SURABAYA, iNews.id – Unit III Subdit V Tindak Pidana Tertentu (Tipidter) Ditreskrimsus Polda Jawa Timur membongkar kasus jasa layanan aborsi di Surabaya. Dalam pengungkapannya, tujuh orang ditangkap, terdiri atas tenaga medis, suplier obat dan alat kesehatan hingga pasien yang sengaja menggugurkan kandungan.

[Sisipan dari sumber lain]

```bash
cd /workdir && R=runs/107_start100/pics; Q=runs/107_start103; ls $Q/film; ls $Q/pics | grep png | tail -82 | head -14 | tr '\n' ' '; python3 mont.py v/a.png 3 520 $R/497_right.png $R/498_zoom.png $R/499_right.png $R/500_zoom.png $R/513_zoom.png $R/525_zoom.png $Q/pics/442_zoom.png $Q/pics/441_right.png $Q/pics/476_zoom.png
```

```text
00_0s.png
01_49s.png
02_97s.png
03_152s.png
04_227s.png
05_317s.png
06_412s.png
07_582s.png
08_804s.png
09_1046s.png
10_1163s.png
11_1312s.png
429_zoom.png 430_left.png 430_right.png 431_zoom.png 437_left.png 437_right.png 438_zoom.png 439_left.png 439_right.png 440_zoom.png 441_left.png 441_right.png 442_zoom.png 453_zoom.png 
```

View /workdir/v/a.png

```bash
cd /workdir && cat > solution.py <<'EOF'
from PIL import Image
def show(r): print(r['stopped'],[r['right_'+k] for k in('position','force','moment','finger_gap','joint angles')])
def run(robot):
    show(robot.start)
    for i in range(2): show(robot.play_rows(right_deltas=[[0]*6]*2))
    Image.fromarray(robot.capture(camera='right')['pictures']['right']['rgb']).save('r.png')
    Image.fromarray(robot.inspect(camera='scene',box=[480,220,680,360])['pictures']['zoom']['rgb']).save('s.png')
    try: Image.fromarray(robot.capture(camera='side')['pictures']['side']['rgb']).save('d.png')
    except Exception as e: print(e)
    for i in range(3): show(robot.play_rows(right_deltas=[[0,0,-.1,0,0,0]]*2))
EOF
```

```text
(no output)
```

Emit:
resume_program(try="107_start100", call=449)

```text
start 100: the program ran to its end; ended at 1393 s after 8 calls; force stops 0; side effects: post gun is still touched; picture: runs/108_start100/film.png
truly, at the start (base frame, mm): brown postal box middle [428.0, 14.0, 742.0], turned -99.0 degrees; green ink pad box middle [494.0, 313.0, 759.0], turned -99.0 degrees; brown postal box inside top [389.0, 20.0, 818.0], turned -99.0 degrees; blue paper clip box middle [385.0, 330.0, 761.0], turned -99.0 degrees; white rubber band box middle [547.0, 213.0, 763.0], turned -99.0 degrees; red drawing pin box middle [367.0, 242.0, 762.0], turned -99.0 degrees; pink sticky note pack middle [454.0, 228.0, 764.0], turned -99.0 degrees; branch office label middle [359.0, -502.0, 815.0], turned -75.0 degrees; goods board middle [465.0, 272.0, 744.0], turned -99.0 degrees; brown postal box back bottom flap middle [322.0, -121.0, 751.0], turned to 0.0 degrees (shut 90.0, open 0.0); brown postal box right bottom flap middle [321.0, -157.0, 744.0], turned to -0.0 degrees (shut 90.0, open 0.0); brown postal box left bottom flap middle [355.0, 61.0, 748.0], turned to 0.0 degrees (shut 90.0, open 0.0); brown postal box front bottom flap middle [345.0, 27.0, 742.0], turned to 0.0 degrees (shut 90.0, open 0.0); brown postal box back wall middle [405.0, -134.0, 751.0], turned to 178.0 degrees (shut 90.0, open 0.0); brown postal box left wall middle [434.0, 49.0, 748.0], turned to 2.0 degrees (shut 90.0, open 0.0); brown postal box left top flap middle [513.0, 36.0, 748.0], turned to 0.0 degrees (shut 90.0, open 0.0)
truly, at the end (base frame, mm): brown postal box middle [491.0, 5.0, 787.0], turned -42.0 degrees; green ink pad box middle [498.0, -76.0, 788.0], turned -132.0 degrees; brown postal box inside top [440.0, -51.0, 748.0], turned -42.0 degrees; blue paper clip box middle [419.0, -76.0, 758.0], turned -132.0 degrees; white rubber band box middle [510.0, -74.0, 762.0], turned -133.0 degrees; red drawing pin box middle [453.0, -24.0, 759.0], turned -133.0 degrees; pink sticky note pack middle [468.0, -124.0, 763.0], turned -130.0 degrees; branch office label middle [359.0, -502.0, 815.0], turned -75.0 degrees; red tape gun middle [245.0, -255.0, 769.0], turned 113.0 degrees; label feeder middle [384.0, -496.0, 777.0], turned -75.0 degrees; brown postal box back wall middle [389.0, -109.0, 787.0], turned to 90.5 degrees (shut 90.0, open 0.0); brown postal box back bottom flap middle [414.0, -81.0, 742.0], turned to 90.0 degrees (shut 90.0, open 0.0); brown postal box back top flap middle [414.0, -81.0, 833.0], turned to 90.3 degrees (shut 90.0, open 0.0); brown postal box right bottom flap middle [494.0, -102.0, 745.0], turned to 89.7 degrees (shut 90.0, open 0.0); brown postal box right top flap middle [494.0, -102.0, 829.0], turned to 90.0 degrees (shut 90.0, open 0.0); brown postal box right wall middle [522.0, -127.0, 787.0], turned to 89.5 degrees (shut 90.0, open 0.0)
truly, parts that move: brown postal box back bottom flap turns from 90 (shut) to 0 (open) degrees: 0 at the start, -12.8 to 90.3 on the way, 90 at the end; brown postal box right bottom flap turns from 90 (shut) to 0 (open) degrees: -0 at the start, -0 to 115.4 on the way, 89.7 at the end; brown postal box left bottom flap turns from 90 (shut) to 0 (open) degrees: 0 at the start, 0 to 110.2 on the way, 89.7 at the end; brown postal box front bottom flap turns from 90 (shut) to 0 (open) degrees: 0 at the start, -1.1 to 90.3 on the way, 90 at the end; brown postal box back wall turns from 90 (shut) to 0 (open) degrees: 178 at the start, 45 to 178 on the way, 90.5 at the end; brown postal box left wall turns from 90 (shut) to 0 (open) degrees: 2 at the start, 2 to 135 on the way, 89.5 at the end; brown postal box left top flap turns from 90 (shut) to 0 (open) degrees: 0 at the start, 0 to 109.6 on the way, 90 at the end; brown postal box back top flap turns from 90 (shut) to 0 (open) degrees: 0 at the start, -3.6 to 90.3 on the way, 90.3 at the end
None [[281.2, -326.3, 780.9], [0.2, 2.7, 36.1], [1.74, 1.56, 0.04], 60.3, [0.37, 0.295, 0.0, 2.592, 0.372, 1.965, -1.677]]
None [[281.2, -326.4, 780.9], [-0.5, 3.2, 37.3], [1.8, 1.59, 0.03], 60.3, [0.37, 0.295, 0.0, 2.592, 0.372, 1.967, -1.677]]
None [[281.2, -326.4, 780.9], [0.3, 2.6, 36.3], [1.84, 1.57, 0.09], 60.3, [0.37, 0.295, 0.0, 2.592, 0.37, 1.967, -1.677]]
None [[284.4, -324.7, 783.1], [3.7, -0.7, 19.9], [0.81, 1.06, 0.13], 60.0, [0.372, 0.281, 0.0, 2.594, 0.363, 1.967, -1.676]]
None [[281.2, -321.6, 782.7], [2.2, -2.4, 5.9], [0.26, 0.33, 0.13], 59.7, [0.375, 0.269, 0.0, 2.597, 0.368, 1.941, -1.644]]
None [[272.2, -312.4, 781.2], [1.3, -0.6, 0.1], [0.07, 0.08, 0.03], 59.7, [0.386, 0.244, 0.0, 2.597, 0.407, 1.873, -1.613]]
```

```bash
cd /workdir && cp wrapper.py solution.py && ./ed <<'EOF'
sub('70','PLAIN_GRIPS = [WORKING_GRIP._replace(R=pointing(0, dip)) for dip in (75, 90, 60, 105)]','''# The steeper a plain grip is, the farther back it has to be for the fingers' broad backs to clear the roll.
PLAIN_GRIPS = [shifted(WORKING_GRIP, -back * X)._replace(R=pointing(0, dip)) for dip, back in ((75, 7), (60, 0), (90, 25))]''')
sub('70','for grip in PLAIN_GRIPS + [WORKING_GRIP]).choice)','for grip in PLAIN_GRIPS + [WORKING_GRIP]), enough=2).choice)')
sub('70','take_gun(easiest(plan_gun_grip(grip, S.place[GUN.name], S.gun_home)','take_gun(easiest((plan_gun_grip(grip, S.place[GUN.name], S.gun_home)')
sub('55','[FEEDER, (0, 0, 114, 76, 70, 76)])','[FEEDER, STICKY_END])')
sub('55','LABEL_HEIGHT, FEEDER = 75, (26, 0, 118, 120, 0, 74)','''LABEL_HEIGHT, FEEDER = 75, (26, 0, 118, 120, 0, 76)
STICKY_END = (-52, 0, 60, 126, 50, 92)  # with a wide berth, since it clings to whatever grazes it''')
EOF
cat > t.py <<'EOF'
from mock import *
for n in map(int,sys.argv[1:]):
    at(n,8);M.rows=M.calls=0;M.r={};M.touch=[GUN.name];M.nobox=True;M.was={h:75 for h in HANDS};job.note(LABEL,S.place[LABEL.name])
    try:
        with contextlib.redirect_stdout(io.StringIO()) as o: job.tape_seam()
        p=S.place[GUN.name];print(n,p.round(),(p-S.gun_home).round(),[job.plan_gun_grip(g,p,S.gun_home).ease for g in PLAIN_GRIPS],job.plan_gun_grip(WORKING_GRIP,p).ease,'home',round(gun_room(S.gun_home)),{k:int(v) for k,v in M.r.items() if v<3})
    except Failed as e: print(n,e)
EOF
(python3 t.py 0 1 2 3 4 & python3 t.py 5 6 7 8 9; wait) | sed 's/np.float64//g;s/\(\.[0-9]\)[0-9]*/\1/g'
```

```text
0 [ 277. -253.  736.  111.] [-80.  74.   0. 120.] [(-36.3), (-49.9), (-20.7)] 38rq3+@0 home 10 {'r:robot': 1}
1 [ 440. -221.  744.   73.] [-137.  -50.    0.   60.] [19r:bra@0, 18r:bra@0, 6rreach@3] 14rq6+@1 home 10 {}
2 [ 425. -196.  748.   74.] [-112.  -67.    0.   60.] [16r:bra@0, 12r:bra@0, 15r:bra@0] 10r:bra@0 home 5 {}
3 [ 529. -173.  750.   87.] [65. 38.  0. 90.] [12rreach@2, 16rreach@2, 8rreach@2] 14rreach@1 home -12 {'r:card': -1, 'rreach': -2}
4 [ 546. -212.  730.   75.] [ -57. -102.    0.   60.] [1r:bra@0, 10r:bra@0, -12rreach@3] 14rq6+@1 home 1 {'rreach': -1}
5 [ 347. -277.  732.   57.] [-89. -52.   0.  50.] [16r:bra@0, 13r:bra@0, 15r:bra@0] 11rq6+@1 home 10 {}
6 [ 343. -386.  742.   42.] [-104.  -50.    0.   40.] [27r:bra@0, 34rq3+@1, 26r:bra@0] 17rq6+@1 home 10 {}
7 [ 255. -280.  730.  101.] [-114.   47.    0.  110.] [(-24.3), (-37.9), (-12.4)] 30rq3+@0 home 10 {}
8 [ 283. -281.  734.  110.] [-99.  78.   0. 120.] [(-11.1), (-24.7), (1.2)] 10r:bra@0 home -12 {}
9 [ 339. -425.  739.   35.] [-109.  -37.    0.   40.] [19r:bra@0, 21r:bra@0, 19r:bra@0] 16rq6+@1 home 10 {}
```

Informasi yang dirangkum iNews.id, ketujuh tersangka tersebut yakni berinisial LWP (28) perempuan yang bertugas sebagai tenaga medis, MSA (32) laki-laki sebagai penyuplai dana, RMS (26) perempuan pembantu pelaksana aborsi. Selain itu tiga lainnya yakni MB (34) laki-laki, VN (26) perempuan dan FTA (32) perempuan, yang merupakan suplier obat, serta serta TS (32) pasien yang mengugurkan kandungan. Ketujuh tersangka di antaranya warga Surabaya, satu warga Sidoarjo dan warga Sukoharjo, Jawa Tengah.
"Pada awal Maret lalu, kami mendapat informasi tentang adanya praktik aborsi yang tidak sesuai dengan ketentuan Undang-Undang. Tenaga medis yang melakukan proses aborsi juga tidak punya izin. Selanjutnya, kami melakukan penyelidikan hingga pada 8 April, petugas melakukan penggeledahan di kamar 1.120 Hotel Great Diponegoro alamat Jalan Raya Diponegoro Nomor 215 Surabaya," ujar Kasubdit III Tipidter Ditreskrimsus Polda Jatim AKBP Amran Asmara, Selasa (25/6/2019).
Dia menjelaskan, pelaku utama kasus aborsi ini yakni LWP. Tersangka membuka praktik aborsi dalam hotel di Surabaya. Melalui sejumlah rekan, LWP membuka layanan menggugurkan kandungan dengan menggunakan obat.
"Tersangka LWP menggunakan obat Chromalux Musoprostol tablet 200 Mcg, Cytotec Misoprostol tablet 200 ug, dan lnvitec Misoprostol tablet 200 Mcg. Obat inilah yang menyebabkan janin dalam kandungan gugur," katanya.